Кац изучал фотографии, грызя кончик видавшей виды шариковой ручки. Официантка принесла сэндвичи. Густой запах жирного красного мяса отвлек Кристину от размышлений. Она откусила кусок сэндвича и запила его чаем со льдом.
Кац поднес ко рту салфетку и выплюнул в нее огрызок синего пластика, по-прежнему не отрываясь от фотографий.
– Так что же это за убийца, доктор? Который не совершает насилия над телами, но делает все возможное, чтобы спрятать их, который не оставляет после себя ничего, кроме случайных отпечатков обуви?
– Мотивы убийц-асексуалов, как правило, очевидны. – Кац энергично потер переносицу. – Может быть, он импотент. Но исключать сексуальную мотивацию все же не стоит; тут присутствует скрытая сексуальность, на что указывает склонность убийцы придавать мертвому телу определенное положение.
Кристина с трудом представляла себе работу темного ума убийцы, но то, что он затаскивает своих жертв в пещеры, и способ применения яда уже многое говорили о его характере.
– Мужчина не может завершить половой акт и вместо этого травит своих жертв, вы это хотите сказать?

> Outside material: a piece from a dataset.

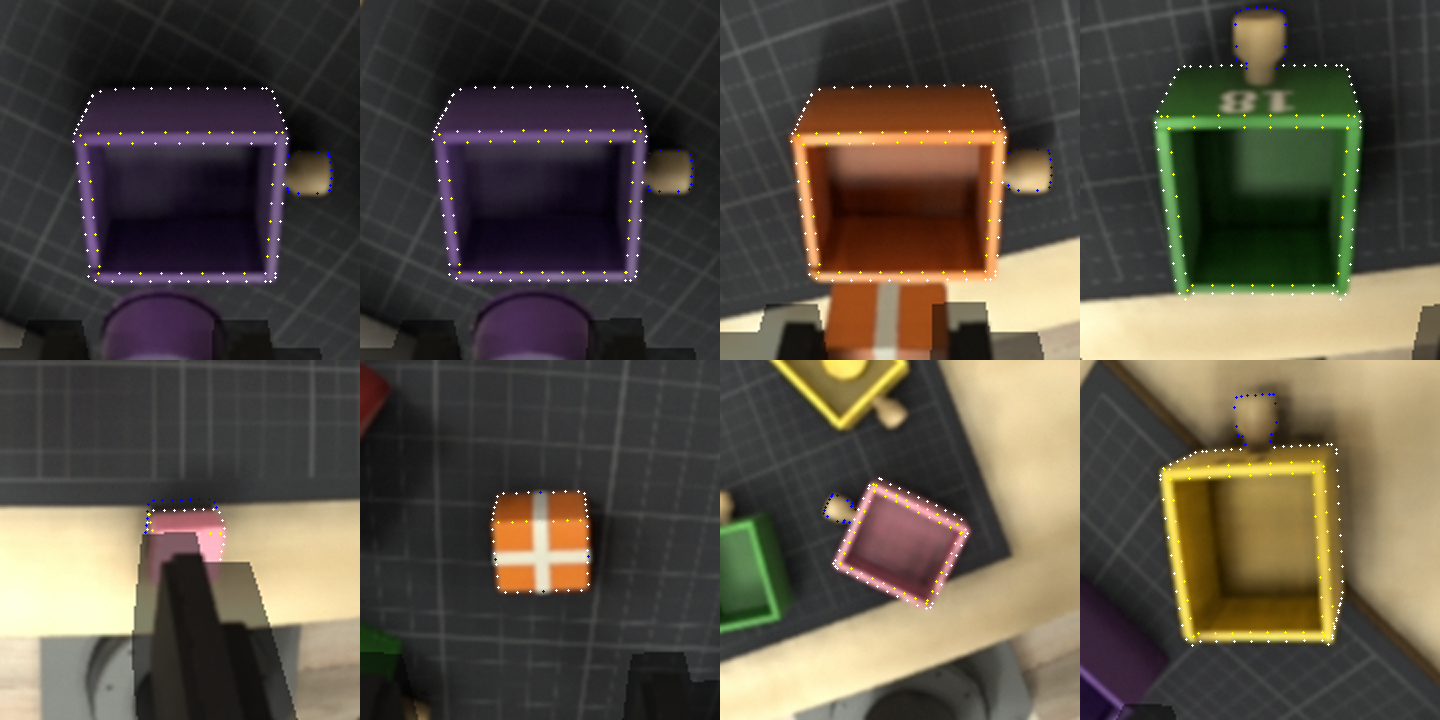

– Не исключено. По крайней мере, ничего невозможного я тут не вижу. – Кац тоже взялся за толстый сэндвич, зажав его в обеих руках. – Убийцы-асексуалы, особенно импотенты, – продолжал Кац, – нередко страдают от глубоко укоренившейся ярости. Как правило, их ярость – это результат чьей-то агрессии, которую они испытали в детстве; став взрослыми, они переносят ее на того, кому не повезло оказаться рядом с ними, – например, на женщину или девушек, как в данном случае.
– Этот перенос, о котором вы говорите, похож на отношения между психологом и его пациентом?
– Да, отчасти, вот только жертва ничего об этом не знает и даже не подозревает, в какой момент и чем именно она провоцирует его убийственный гнев.
Кристина следила за ходом мыслей доктора, применяя то, что он говорил, к возможностям и мотивам убийцы, и не могла понять, как человеку, внутри которого буквально клокочет ярость, удавалось не только привлекать внимание девушек, но еще и удерживать их возле себя.
Они с Кацем жевали сэндвичи, а Кристина продолжала думать о разговоре. Солонина была сочной, а квашеная капуста – вкусной, прямо как у матери.
– До момента фактического переноса, – снова заговорил Кац, – враждебность убийцы по отношению к жертвам может нарастать медленно, так что он успевает познакомиться с ними и даже расположить их к себе. Понимаешь, поначалу он кажется им вполне нормальным.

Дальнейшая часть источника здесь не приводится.